Duque is leading a 95-person delegation that includes the ministers of defense, health, agriculture, trade, environmental protection, and transportation. Colombian officials, businessmen and representatives of the Jewish community also joined the president.
The size and makeup of the Colombian delegation “underscores the importance of the relationship and their desire — and ours of course — to broaden cooperation in a whole range of issues,” said the Foreign Ministry’s Latin America desk deputy director, Yonatan Peled, in a briefing with reporters last week.
Duque announced his intentions to open the office in August 2020, during a videoconference with then-prime minister Benjamin Netanyahu, marking the ratification of a free-trade agreement between the two countries.
The new mission will help Colombia “consolidate the opportunities of the Fourth Industrial Revolution,” he said then.
This is Duque’s first visit to Israel, and the second by a Colombian president.
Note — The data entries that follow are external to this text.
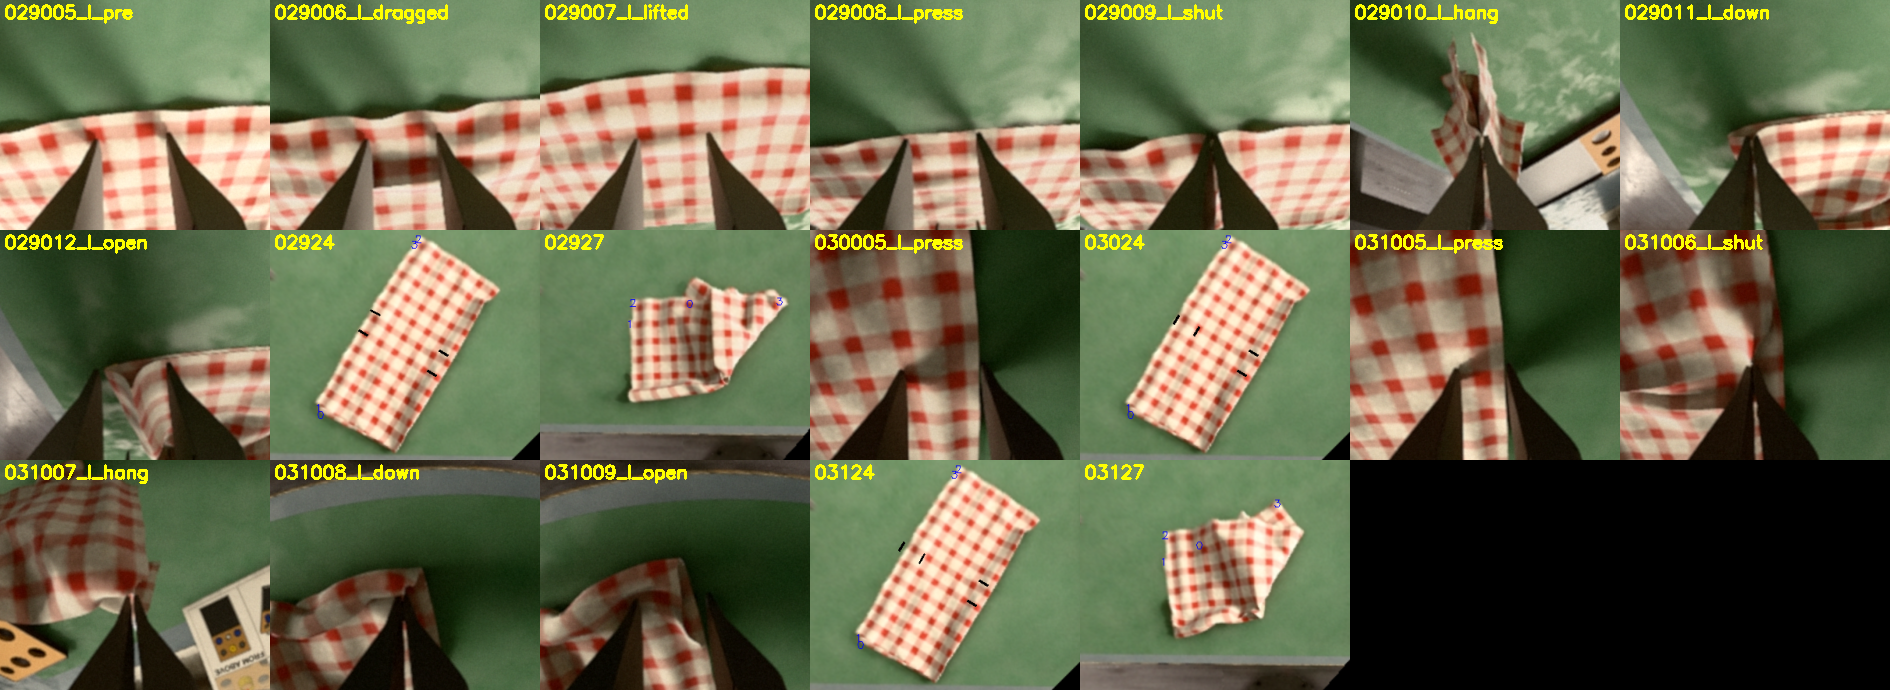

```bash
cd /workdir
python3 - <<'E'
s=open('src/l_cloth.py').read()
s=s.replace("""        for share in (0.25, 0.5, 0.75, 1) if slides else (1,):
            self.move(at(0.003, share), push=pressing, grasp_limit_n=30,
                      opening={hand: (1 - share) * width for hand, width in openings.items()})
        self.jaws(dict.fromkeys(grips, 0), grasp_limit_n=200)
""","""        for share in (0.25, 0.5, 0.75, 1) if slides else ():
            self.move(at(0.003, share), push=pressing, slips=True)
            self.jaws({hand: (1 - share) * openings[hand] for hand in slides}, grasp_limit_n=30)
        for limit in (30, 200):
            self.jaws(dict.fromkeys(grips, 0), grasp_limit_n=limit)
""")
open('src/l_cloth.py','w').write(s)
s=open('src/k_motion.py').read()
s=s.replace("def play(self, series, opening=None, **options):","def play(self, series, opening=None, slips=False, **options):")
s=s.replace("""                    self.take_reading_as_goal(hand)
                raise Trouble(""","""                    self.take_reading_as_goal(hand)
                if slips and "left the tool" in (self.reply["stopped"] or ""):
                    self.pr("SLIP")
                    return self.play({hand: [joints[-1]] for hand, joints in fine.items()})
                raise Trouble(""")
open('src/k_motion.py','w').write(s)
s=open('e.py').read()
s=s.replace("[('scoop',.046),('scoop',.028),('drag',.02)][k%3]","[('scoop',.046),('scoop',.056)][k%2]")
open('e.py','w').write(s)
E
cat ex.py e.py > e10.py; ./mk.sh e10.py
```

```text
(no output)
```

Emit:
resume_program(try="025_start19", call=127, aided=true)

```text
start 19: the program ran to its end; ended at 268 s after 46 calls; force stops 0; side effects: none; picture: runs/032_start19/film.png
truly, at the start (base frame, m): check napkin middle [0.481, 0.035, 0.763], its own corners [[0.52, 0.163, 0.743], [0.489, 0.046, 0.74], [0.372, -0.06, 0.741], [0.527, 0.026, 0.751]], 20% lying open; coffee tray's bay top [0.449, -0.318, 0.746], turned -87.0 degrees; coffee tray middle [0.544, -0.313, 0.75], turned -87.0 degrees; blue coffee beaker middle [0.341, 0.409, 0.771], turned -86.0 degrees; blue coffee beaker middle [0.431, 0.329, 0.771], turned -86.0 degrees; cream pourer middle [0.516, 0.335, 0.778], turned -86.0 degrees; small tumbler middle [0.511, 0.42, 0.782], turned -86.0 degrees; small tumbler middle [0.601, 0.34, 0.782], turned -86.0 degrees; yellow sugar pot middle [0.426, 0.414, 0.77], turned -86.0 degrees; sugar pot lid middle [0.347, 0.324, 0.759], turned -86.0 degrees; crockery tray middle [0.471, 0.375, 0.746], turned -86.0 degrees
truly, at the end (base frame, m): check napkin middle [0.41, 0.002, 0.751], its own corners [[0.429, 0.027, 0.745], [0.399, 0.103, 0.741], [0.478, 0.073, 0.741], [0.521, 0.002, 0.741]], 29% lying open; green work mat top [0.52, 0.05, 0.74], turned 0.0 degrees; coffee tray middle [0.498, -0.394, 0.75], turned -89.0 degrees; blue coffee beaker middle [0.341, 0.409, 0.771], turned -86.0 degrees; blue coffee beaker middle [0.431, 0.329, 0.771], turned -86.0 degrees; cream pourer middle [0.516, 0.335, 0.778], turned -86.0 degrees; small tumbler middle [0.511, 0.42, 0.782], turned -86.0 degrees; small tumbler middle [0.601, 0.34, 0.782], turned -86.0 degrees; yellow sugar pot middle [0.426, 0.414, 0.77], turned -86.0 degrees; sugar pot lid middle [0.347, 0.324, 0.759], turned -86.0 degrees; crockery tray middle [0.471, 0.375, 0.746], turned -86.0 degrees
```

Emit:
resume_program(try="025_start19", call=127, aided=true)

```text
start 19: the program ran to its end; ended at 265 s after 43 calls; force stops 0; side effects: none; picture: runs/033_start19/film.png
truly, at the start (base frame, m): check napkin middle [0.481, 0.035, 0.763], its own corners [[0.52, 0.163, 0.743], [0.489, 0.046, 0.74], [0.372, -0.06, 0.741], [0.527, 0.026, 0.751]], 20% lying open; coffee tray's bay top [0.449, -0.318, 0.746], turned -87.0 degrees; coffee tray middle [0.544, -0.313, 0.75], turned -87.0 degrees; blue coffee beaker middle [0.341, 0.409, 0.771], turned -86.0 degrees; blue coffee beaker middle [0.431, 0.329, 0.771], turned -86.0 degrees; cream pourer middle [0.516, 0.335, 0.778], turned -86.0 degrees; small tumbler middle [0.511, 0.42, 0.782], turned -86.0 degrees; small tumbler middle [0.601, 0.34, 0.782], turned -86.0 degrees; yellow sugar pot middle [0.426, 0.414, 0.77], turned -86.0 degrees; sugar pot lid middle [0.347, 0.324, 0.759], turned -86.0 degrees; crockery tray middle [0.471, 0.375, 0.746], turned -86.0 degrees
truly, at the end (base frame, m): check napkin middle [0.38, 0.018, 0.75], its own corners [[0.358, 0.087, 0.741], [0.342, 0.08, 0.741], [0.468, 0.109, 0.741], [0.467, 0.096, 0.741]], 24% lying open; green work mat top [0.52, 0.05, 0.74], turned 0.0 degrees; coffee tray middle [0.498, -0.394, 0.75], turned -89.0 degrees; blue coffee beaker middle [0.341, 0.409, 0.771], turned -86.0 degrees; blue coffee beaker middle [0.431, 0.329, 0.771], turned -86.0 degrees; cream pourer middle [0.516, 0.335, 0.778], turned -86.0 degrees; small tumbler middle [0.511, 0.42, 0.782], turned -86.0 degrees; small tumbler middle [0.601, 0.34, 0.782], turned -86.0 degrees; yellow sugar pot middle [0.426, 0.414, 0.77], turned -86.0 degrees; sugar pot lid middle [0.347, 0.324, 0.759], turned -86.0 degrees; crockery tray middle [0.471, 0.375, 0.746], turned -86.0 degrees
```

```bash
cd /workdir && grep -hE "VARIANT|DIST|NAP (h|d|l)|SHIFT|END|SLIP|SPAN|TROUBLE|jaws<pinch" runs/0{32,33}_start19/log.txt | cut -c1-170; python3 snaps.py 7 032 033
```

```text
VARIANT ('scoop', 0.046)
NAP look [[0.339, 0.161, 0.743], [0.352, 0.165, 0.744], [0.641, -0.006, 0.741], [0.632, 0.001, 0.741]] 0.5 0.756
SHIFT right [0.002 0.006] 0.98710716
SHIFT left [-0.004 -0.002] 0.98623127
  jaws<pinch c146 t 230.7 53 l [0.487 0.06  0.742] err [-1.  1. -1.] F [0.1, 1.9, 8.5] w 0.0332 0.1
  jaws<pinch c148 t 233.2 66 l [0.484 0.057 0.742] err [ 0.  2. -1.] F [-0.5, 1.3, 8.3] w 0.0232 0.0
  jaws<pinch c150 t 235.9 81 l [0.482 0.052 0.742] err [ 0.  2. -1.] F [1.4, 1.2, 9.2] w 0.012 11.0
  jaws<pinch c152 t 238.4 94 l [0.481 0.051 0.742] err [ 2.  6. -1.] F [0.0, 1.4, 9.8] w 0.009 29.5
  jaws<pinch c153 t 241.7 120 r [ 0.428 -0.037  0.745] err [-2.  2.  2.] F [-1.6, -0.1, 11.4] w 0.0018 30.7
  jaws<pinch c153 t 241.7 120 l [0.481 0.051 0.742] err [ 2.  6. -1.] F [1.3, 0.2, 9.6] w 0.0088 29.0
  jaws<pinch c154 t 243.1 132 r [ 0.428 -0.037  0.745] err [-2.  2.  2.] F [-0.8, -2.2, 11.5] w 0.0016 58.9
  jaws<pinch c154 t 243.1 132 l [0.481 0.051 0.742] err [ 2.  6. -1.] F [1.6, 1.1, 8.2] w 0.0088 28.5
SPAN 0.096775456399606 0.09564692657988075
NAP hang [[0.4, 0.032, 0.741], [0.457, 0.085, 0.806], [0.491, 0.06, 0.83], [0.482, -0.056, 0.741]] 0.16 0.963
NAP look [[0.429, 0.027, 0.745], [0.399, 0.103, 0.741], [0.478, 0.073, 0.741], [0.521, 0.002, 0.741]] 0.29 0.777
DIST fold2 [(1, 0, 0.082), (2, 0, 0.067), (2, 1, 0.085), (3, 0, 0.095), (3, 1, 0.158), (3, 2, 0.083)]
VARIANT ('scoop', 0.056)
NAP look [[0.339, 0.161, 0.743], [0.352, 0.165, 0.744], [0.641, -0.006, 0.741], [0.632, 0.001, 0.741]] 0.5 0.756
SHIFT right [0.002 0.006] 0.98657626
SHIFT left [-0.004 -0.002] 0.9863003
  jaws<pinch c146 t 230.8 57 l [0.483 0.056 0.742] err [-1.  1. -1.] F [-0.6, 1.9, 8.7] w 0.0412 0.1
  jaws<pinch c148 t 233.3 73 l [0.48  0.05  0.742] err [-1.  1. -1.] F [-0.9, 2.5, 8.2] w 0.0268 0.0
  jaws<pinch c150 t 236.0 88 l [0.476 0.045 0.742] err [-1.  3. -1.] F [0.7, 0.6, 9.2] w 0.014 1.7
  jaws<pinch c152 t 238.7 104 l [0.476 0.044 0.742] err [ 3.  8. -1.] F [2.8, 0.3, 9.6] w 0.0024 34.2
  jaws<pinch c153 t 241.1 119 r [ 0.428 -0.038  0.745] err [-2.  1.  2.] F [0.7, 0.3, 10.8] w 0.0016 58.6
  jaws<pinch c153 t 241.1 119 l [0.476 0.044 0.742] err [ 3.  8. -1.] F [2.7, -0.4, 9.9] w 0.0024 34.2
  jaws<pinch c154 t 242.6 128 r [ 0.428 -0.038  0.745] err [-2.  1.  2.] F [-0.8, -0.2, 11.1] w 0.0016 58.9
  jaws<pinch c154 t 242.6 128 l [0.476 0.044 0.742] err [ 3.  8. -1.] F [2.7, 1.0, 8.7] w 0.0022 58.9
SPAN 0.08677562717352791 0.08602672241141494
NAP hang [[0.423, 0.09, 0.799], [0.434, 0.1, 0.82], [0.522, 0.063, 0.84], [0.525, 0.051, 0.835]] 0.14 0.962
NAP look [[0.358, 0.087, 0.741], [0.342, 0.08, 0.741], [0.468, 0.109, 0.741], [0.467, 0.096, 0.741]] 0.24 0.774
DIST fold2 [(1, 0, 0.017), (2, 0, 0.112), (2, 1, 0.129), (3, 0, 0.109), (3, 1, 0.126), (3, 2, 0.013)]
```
Juan Manuel Santos visited in 2013.
At the inauguration event of the Innovation Office of #Colombia in #Jerusalem by the President of Colombia @IvanDuque with @InnovationAut @InnpulsaCol#ColombiaVisitaIsrael #VisitaIsrael ????????????????@CancilleriaCol @infopresidencia pic.twitter.com/Cds1qx6GhV
— Jonathan Peled (@JonathanPeled) November 9, 2021
Duque landed on Sunday and spent the day visiting Jerusalem’s Old City before participating in an economic event at night.
“We are in a very unique stage in Israel-Colombia relations,” said Christian Cantor, Israel’s ambassador in Bogota during the briefing. “Colombia is a very, very significant diplomatic anchor for Israel in Latin America.”
“Duque is a very good friend of Israel and of the Jewish people,” said Cantor.
Duque was then-president Alvaro Uribe’s assistant on the UN’s Palmer Commission that looked into the May 2010 Mavi Marmara incident and found that Israel’s economic blockade of Gaza was legal.
Colombian Transportation Minister Ángela María Orozco, who joined Duque, participated in the Prime Minister’s Smart Mobility Summit 2021 in Tel Aviv on Sunday and Monday.
The visit is the result of two years of work by Israeli diplomats in Colombia, Cantor said.
“Colombia is an island of economic stability and regional economic leadership,” said Michal Gur Arye, director of the Latin America, Caribbean Africa economic desk at the Foreign Ministry. “Therefore, the relationship is important both bilaterally and regionally.”
The free-trade agreement between Israel and Colombia, the third-largest economy in Latin America, went into effect in August 2020. The agreement is Colombia’s first FTA with any country in the Middle East and will allow 97 percent of Colombian goods to enter the Israeli market without tariffs.
Currently, Brazil and Honduras operate trade offices in Jerusalem. Other countries that have trade and/or defense offices in the capital include the Czech Republic, Hungary and Australia. Israel has touted the offices as diplomatic achievements, though they fell short of hopes for a flood of countries opening full embassies in Jerusalem after the US made the move in 2018.
While running for president in 2018, Duque told supporters that he would be open to moving Colombia’s embassy to Jerusalem and wanted to improve good relations with Israel.
Questioned about his statement days later, Duque said he supported a two-state solution and wanted his eventual government to contribute to peace efforts. “Colombia cannot stir up hatred in the Middle East,” he said then.
In August 2018, Duque’s predecessor, Juan Manuel Santos, unexpectedly decided to recognize a Palestine state days before leaving office, making Colombia the last country in South America do to so.